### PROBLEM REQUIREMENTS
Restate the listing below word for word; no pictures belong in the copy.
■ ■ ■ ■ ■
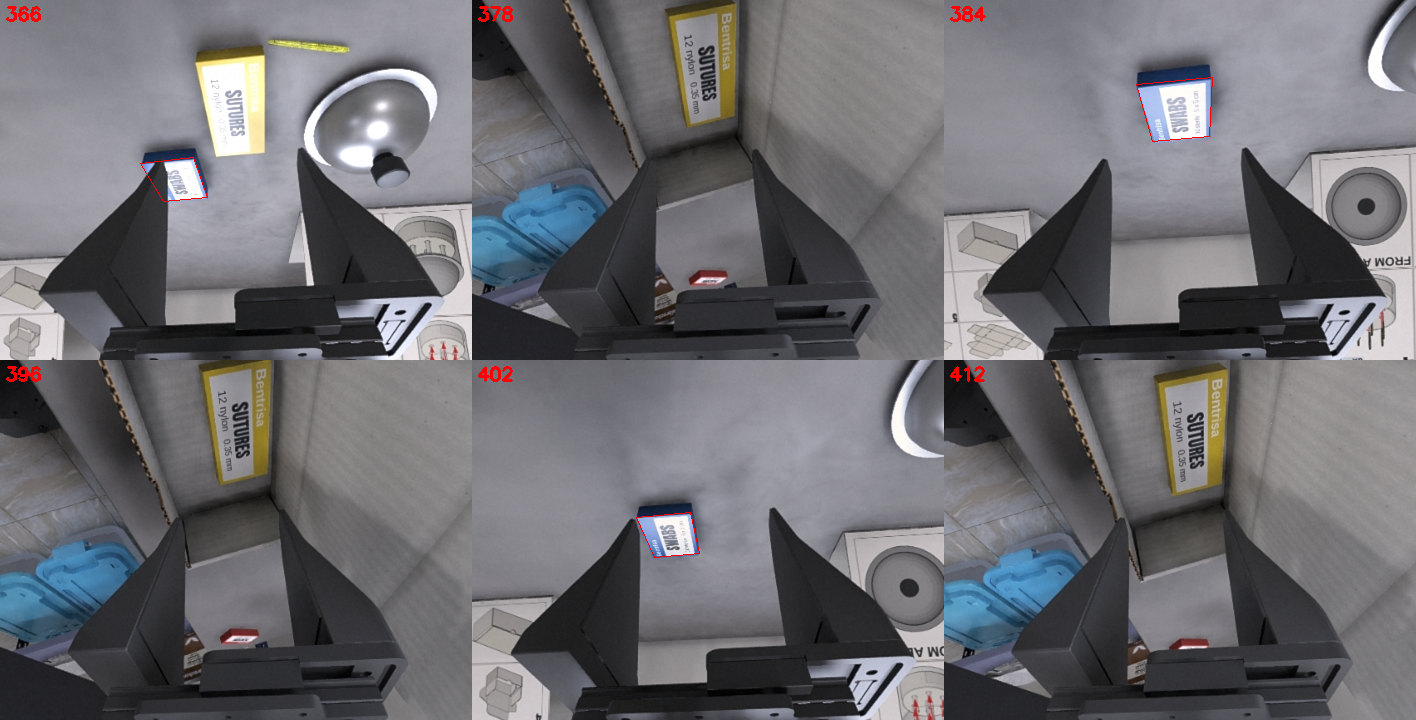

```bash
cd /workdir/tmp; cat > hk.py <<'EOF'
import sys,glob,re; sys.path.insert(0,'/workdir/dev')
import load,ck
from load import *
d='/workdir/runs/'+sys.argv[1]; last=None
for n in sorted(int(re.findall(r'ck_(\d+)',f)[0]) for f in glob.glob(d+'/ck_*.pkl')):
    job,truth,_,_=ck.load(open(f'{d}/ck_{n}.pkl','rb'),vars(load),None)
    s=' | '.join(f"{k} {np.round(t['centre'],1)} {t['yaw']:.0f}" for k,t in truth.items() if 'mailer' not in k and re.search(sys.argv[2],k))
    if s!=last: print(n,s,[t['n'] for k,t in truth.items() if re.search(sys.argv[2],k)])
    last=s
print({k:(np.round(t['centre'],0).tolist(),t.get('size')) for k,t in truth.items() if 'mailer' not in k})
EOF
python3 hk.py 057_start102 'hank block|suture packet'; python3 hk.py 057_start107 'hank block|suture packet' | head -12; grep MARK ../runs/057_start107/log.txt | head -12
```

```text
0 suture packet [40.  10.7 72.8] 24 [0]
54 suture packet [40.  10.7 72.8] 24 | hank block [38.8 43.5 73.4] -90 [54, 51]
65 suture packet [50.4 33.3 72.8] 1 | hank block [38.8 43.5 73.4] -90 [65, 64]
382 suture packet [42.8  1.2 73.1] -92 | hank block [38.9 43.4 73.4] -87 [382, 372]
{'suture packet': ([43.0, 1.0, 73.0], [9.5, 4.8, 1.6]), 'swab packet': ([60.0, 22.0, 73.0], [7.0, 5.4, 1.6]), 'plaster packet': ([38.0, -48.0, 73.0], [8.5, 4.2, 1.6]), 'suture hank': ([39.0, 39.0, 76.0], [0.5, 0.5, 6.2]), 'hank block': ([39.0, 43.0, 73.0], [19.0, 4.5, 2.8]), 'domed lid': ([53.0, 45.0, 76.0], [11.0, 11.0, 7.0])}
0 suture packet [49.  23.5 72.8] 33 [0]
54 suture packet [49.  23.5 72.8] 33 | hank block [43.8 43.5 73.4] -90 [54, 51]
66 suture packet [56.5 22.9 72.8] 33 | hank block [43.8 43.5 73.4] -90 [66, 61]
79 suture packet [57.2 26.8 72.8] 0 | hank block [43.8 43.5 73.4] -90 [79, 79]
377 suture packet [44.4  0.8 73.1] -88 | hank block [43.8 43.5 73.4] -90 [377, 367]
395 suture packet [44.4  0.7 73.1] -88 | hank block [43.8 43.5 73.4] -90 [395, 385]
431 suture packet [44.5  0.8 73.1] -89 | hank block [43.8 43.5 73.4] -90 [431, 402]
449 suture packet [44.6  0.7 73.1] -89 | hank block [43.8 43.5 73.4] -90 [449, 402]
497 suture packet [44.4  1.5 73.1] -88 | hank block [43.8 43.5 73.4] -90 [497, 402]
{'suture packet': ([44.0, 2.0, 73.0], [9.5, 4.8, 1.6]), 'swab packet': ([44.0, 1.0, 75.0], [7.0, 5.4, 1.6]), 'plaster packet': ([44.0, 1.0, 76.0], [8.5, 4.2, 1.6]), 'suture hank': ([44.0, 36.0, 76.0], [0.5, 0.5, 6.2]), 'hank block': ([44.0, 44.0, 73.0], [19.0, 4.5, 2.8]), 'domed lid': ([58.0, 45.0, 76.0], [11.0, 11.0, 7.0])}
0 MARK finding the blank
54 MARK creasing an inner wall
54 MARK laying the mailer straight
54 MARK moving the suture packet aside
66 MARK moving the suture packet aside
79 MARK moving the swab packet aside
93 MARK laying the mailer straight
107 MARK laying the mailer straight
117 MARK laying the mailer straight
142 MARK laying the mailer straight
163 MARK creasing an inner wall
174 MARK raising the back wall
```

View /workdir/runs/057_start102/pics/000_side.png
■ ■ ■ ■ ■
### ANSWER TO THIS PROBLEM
```bash
cd /workdir/tmp; cat > hk.py <<'EOF'
import sys,glob,re; sys.path.insert(0,'/workdir/dev')
import load,ck
from load import *
d='/workdir/runs/'+sys.argv[1]; last=None
for n in sorted(int(re.findall(r'ck_(\d+)',f)[0]) for f in glob.glob(d+'/ck_*.pkl')):
    job,truth,_,_=ck.load(open(f'{d}/ck_{n}.pkl','rb'),vars(load),None)
    s=' | '.join(f"{k} {np.round(t['centre'],1)} {t['yaw']:.0f}" for k,t in truth.items() if 'mailer' not in k and re.search(sys.argv[2],k))
    if s!=last: print(n,s,[t['n'] for k,t in truth.items() if re.search(sys.argv[2],k)])
    last=s
print({k:(np.round(t['centre'],0).tolist(),t.get('size')) for k,t in truth.items() if 'mailer' not in k})
EOF
python3 hk.py 057_start102 'hank block|suture packet'; python3 hk.py 057_start107 'hank block|suture packet' | head -12; grep MARK ../runs/057_start107/log.txt | head -12
```

```text
0 suture packet [40.  10.7 72.8] 24 [0]
54 suture packet [40.  10.7 72.8] 24 | hank block [38.8 43.5 73.4] -90 [54, 51]
65 suture packet [50.4 33.3 72.8] 1 | hank block [38.8 43.5 73.4] -90 [65, 64]
382 suture packet [42.8  1.2 73.1] -92 | hank block [38.9 43.4 73.4] -87 [382, 372]
{'suture packet': ([43.0, 1.0, 73.0], [9.5, 4.8, 1.6]), 'swab packet': ([60.0, 22.0, 73.0], [7.0, 5.4, 1.6]), 'plaster packet': ([38.0, -48.0, 73.0], [8.5, 4.2, 1.6]), 'suture hank': ([39.0, 39.0, 76.0], [0.5, 0.5, 6.2]), 'hank block': ([39.0, 43.0, 73.0], [19.0, 4.5, 2.8]), 'domed lid': ([53.0, 45.0, 76.0], [11.0, 11.0, 7.0])}
0 suture packet [49.  23.5 72.8] 33 [0]
54 suture packet [49.  23.5 72.8] 33 | hank block [43.8 43.5 73.4] -90 [54, 51]
66 suture packet [56.5 22.9 72.8] 33 | hank block [43.8 43.5 73.4] -90 [66, 61]
79 suture packet [57.2 26.8 72.8] 0 | hank block [43.8 43.5 73.4] -90 [79, 79]
377 suture packet [44.4  0.8 73.1] -88 | hank block [43.8 43.5 73.4] -90 [377, 367]
395 suture packet [44.4  0.7 73.1] -88 | hank block [43.8 43.5 73.4] -90 [395, 385]
431 suture packet [44.5  0.8 73.1] -89 | hank block [43.8 43.5 73.4] -90 [431, 402]
449 suture packet [44.6  0.7 73.1] -89 | hank block [43.8 43.5 73.4] -90 [449, 402]
497 suture packet [44.4  1.5 73.1] -88 | hank block [43.8 43.5 73.4] -90 [497, 402]
{'suture packet': ([44.0, 2.0, 73.0], [9.5, 4.8, 1.6]), 'swab packet': ([44.0, 1.0, 75.0], [7.0, 5.4, 1.6]), 'plaster packet': ([44.0, 1.0, 76.0], [8.5, 4.2, 1.6]), 'suture hank': ([44.0, 36.0, 76.0], [0.5, 0.5, 6.2]), 'hank block': ([44.0, 44.0, 73.0], [19.0, 4.5, 2.8]), 'domed lid': ([58.0, 45.0, 76.0], [11.0, 11.0, 7.0])}
0 MARK finding the blank
54 MARK creasing an inner wall
54 MARK laying the mailer straight
54 MARK moving the suture packet aside
66 MARK moving the suture packet aside
79 MARK moving the swab packet aside
93 MARK laying the mailer straight
107 MARK laying the mailer straight
117 MARK laying the mailer straight
142 MARK laying the mailer straight
163 MARK creasing an inner wall
174 MARK raising the back wall
```

View /workdir/runs/057_start102/pics/000_side.png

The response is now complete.